O interessante também ter presente o que significa espiritualidade, sempre mantendo o elo que tem sido proposto a partir do capítulo dez do evangelista João. Pensemos espiritualidade como todo processo de crescimento, da inautenticidade à relação concreta com Deus e à posse de sua verdade como imagem de Deus. A experiência Deus acontece de fato na espiritualidade contemporânea não só como o coroamento do caminho espiritual, mas também como a característica-chave de comportamento ao longo desse caminho. A experiência pastoral necessita desse caminho para ser qualificada como ação do discípulo missionário de Jesus Cristo. Não há a intenção de percorrermos as denominações e escolas que ao longo da história do cristianismo foram construindo essas características, que mesmo com suas múltiplas formas, sempre tiveram sua base de sustentação o Evangelho.

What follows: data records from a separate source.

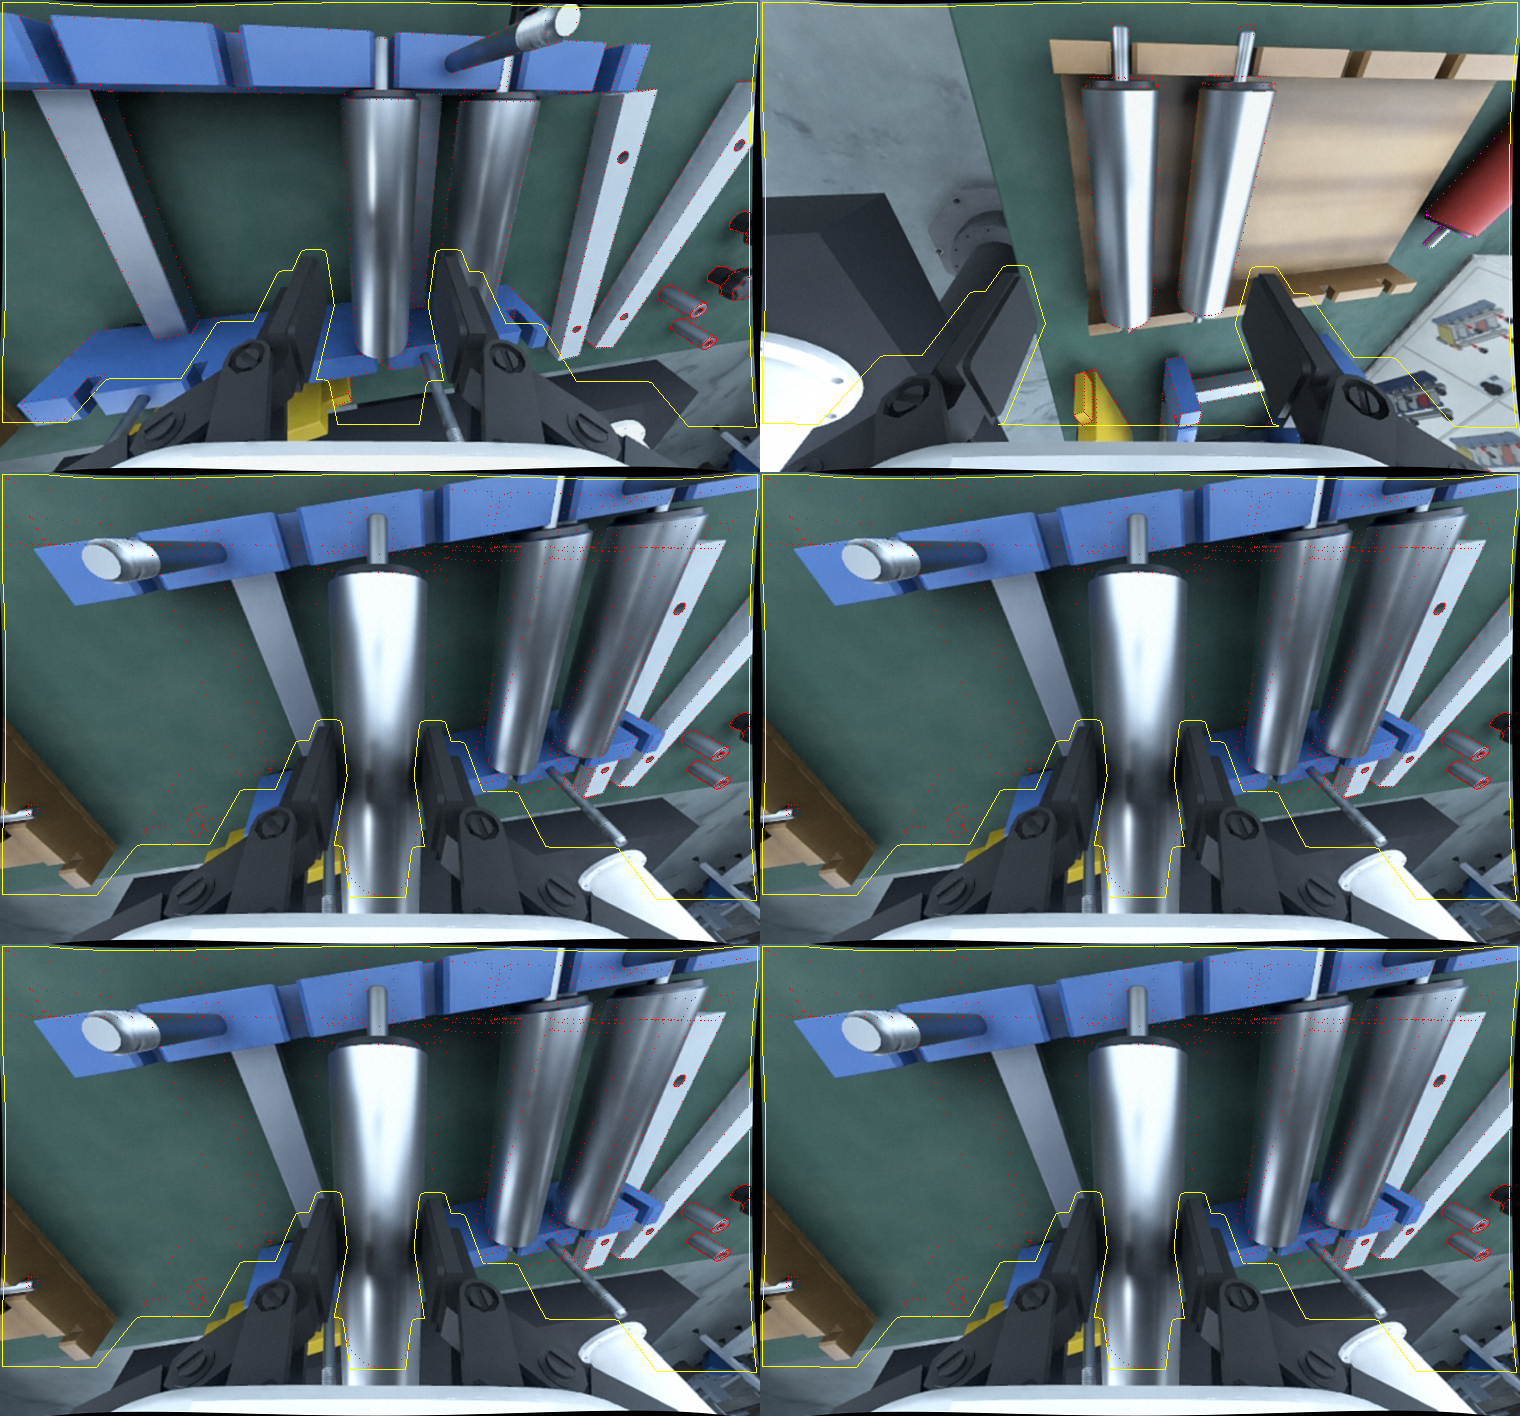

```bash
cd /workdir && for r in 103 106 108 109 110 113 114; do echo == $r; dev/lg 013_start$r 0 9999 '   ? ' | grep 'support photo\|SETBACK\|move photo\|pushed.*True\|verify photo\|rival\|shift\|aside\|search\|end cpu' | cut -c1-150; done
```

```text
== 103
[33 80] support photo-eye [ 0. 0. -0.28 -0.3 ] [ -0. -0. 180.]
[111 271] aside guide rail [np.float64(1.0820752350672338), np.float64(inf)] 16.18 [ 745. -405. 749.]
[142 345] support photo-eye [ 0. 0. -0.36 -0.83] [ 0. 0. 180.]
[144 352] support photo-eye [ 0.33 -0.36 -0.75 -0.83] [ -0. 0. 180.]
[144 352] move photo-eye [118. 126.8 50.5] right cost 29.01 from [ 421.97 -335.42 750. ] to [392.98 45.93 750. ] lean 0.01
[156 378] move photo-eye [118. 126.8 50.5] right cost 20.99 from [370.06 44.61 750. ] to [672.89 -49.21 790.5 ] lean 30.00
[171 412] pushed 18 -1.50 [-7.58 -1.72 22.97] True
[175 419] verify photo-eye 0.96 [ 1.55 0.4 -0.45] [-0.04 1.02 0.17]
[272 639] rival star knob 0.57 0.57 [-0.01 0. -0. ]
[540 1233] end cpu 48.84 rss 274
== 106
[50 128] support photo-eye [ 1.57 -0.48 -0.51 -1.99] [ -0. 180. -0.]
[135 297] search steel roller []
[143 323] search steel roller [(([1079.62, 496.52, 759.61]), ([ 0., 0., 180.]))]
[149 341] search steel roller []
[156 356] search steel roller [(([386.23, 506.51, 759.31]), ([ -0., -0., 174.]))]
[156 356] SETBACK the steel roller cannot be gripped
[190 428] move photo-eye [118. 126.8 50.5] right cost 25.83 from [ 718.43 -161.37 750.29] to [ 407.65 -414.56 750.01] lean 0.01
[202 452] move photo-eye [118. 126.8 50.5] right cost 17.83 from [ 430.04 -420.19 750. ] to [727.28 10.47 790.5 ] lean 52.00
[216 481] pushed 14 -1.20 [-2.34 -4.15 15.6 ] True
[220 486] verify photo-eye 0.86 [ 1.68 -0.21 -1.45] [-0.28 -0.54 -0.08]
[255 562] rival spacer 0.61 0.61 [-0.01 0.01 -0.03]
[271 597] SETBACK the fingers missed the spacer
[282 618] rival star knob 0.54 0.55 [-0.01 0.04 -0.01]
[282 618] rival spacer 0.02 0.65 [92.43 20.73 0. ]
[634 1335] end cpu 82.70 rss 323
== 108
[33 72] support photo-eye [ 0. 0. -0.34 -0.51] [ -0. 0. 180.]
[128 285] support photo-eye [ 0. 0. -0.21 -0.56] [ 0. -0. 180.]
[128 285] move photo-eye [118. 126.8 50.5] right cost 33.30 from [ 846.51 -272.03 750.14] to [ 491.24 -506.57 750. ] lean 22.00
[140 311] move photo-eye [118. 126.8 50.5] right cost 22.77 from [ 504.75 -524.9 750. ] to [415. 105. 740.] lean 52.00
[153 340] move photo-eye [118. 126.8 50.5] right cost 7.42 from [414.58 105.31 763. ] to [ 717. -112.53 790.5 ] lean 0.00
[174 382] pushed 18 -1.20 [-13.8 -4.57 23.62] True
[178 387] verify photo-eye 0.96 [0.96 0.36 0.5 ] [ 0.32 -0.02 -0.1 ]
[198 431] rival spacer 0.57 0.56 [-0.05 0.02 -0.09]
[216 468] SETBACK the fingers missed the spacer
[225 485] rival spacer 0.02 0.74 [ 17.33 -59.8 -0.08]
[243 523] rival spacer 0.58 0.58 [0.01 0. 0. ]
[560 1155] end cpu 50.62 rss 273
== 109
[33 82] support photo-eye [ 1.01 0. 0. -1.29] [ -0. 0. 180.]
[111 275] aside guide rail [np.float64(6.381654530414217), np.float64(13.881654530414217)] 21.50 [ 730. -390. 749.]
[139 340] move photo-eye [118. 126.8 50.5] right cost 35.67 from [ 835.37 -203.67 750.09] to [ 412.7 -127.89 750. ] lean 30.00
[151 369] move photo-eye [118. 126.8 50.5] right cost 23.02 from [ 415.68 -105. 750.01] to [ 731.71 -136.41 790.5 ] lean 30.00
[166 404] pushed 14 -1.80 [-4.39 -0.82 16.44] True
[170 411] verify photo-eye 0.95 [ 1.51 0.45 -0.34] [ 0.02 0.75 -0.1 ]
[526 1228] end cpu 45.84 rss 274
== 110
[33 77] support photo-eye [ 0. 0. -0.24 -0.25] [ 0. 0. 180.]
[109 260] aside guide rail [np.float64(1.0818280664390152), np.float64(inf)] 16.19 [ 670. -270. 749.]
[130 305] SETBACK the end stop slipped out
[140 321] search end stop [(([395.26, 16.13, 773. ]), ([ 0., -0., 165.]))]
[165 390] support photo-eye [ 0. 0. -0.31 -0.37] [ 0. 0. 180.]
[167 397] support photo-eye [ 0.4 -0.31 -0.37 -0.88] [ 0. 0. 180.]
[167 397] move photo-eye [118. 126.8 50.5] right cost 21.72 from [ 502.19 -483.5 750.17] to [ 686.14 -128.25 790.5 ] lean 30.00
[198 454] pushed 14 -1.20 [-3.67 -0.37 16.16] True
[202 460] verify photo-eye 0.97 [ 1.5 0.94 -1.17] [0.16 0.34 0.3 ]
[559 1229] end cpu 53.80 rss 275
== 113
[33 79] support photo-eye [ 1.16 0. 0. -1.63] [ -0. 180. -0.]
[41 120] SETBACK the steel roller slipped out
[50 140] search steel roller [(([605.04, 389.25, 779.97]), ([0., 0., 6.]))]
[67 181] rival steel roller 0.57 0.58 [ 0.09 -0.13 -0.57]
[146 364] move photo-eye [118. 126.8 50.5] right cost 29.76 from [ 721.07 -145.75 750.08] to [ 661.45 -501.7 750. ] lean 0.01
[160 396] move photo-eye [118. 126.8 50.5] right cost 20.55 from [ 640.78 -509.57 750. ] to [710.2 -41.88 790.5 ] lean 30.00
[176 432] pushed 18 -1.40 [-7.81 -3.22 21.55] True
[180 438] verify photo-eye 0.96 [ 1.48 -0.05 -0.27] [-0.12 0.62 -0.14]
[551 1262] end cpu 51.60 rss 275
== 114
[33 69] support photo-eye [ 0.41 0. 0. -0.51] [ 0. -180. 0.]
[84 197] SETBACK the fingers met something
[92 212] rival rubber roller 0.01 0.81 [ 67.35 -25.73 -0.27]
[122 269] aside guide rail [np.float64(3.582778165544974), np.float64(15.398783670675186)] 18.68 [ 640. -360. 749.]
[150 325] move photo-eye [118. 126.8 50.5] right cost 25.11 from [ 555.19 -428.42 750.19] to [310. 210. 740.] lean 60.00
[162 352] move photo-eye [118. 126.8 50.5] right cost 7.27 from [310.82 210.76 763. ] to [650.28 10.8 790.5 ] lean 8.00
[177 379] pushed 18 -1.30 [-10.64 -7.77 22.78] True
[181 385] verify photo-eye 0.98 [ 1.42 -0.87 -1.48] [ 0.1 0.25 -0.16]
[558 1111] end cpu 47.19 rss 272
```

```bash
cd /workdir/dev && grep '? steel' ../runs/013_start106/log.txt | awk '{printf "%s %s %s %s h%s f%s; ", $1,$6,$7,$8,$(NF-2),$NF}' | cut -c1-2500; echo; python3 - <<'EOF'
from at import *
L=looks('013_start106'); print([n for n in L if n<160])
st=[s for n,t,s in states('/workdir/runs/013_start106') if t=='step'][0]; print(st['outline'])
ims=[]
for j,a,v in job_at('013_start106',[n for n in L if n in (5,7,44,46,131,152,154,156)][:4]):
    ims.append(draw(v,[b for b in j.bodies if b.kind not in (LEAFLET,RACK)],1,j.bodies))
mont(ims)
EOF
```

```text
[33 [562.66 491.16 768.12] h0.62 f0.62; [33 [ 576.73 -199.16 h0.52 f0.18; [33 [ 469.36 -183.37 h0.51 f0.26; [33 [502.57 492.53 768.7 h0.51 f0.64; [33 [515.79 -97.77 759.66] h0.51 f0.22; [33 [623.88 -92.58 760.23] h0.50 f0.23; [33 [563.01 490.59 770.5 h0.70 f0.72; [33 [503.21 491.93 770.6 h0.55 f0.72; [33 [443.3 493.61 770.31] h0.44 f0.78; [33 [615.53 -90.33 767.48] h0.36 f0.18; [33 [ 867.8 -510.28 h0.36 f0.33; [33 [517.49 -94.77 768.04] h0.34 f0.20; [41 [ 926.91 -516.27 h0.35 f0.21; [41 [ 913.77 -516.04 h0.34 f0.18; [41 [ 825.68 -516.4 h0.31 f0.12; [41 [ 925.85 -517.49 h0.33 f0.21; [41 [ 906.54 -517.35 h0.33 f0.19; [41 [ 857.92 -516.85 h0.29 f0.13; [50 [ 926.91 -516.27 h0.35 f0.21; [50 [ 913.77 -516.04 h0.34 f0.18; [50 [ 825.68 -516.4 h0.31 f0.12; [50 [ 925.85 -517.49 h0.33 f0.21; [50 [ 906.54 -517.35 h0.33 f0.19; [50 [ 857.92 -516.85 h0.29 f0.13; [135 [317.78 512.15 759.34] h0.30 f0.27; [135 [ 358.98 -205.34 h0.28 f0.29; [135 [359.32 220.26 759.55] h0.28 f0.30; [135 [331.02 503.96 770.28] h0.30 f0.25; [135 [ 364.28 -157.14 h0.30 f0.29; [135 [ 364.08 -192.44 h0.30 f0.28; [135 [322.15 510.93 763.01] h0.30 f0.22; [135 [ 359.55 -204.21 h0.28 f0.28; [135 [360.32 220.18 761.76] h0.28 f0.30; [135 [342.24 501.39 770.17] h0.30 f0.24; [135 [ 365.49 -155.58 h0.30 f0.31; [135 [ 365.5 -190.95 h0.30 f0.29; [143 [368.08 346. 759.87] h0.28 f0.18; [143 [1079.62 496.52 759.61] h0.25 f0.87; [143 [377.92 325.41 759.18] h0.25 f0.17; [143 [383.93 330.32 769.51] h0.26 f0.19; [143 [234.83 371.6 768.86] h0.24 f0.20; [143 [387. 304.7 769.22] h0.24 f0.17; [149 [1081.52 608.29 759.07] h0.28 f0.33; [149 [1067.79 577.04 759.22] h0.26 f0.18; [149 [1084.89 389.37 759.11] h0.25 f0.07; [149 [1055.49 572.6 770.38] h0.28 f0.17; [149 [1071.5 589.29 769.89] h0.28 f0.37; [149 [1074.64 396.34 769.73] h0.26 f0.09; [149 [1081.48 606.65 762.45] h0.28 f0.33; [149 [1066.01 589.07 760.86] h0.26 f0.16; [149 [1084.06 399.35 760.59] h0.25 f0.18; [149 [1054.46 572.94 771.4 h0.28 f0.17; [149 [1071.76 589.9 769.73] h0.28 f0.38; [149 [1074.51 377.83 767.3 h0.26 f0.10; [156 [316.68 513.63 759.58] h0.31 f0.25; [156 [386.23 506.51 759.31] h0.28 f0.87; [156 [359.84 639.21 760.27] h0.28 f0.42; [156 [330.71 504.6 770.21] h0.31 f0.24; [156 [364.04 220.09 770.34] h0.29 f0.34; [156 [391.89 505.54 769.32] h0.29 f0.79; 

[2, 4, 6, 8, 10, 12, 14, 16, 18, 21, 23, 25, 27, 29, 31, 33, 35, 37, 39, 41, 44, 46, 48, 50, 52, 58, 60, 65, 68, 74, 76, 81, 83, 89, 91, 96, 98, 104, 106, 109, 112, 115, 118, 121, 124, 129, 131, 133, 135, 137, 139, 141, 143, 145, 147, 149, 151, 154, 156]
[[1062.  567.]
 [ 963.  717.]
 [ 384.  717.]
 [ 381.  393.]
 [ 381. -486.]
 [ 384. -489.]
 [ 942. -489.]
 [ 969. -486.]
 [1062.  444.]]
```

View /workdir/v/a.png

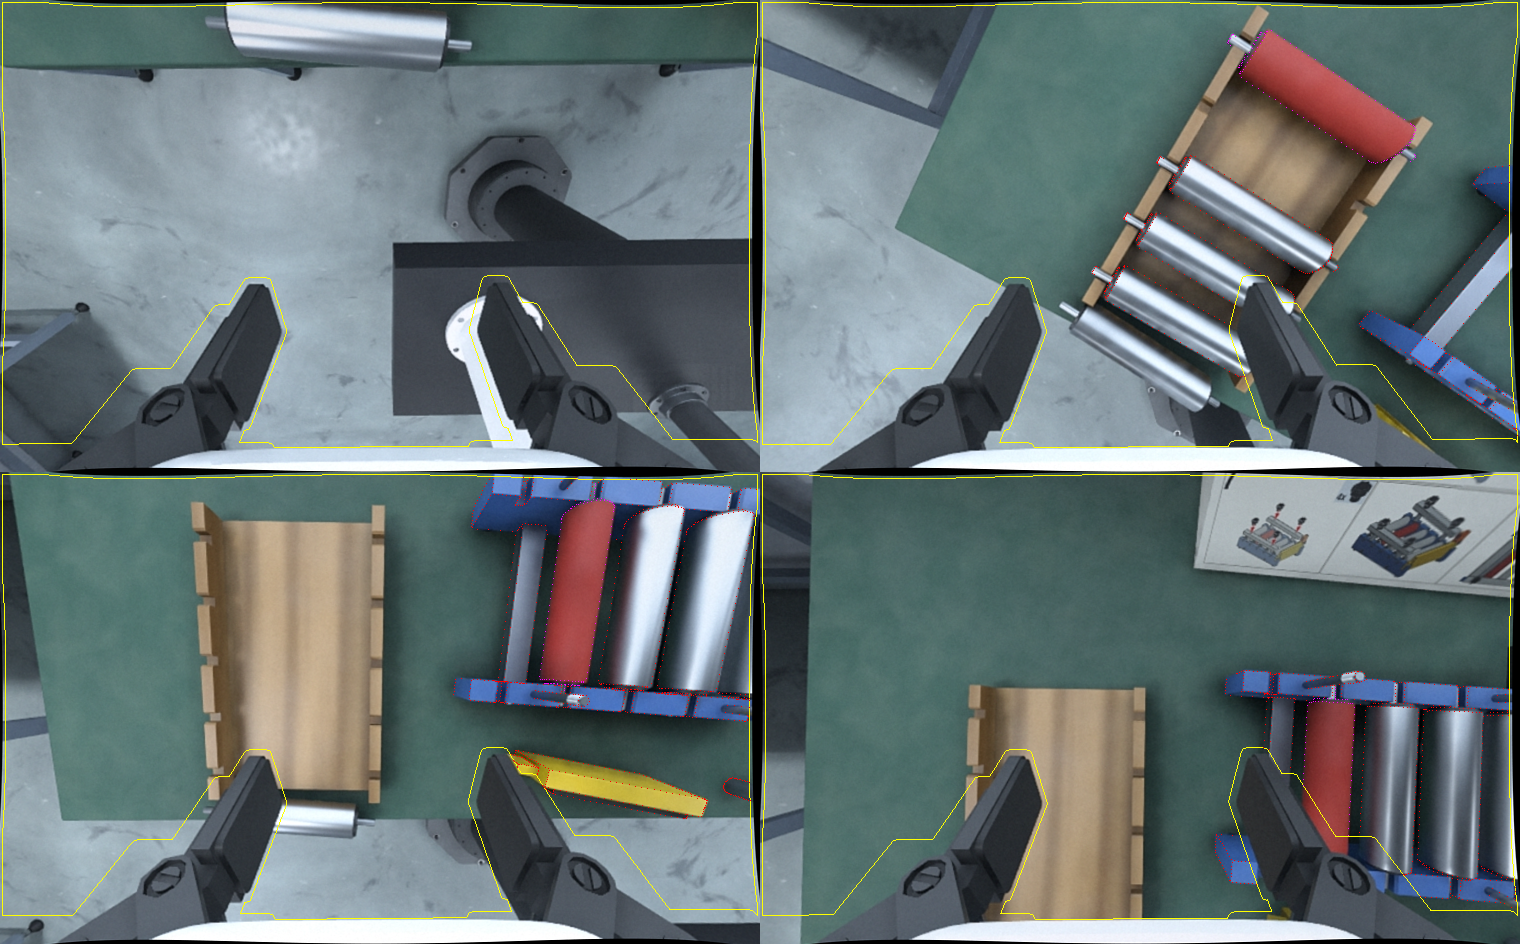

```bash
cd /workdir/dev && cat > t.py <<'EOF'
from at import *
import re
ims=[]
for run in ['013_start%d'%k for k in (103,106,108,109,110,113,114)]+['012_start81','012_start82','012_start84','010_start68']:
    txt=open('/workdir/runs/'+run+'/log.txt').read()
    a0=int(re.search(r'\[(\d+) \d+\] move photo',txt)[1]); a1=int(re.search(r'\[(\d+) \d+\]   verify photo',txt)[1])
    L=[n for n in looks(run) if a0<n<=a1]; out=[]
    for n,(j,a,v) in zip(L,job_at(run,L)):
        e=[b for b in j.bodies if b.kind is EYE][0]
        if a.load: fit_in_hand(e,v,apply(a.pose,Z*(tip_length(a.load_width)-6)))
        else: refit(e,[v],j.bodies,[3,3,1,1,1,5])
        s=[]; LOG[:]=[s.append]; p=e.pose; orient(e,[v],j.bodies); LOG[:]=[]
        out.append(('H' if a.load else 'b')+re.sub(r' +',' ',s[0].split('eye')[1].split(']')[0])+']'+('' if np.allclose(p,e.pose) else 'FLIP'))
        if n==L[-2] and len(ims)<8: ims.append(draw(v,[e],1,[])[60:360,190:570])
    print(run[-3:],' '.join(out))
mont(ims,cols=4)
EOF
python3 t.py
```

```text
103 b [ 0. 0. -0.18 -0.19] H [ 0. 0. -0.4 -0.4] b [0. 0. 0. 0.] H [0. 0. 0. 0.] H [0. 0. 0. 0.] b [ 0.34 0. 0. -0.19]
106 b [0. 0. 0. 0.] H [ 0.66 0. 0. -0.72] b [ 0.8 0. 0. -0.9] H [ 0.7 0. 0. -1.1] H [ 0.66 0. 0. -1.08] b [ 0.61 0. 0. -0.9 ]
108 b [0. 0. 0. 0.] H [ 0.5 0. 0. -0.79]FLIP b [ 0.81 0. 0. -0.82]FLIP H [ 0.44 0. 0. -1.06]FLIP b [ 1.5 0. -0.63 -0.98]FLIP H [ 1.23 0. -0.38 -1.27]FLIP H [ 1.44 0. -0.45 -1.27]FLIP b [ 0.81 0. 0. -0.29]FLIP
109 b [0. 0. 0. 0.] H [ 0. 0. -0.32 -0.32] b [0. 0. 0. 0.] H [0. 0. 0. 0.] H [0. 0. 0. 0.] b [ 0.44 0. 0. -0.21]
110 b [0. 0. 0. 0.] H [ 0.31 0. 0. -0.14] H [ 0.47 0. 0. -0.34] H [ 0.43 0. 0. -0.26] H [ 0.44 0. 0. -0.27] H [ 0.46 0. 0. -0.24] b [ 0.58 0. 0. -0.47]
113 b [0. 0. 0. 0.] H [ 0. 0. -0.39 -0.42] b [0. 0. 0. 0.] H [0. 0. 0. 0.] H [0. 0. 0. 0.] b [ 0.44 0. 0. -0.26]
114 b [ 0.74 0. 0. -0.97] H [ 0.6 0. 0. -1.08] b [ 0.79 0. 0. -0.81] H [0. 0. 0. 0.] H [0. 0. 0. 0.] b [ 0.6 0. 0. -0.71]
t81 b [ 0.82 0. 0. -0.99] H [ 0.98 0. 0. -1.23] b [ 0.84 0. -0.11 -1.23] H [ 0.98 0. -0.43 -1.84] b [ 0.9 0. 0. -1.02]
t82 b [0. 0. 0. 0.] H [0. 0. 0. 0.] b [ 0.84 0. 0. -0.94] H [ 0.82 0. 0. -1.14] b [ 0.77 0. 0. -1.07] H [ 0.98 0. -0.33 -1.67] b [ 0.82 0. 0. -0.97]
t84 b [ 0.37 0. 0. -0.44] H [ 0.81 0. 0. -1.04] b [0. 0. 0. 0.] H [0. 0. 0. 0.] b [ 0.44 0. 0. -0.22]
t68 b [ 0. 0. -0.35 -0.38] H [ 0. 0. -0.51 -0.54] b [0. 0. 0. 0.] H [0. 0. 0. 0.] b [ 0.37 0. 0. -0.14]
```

É importante frisar esse aspecto. A espiritualidade cristã sempre tem sua fundamentação no Evangelho. A própria prática pastoral deve partir ‘sempre’ dele para ser autenticamente cristã e eclesial. Deste modo, a relação entre espiritualidade e pastoral vai sendo uma das impostações a serem pensadas para que no mundo atual, o olhar da Igreja como ‘pastora’, hospital de campanha e mãe e mestra sejam o rosto a ser contemplado por quem está dentro e fora dela, a fim de que a sua credibilidade seja uma conquista do seu testemunho.


Por fim, lembrar que essa relação é exigente e nos coloca num estado de prontidão constante, tendo sempre na pedagogia de Jesus e nos seus ensinamentos as possibilidades a serem percorridas para que espiritualidade e pastoral sejam indissociáveis (cf. Lc 9). As urgências da missão no tempo presente esperam isso de todos nós. Assim o seja!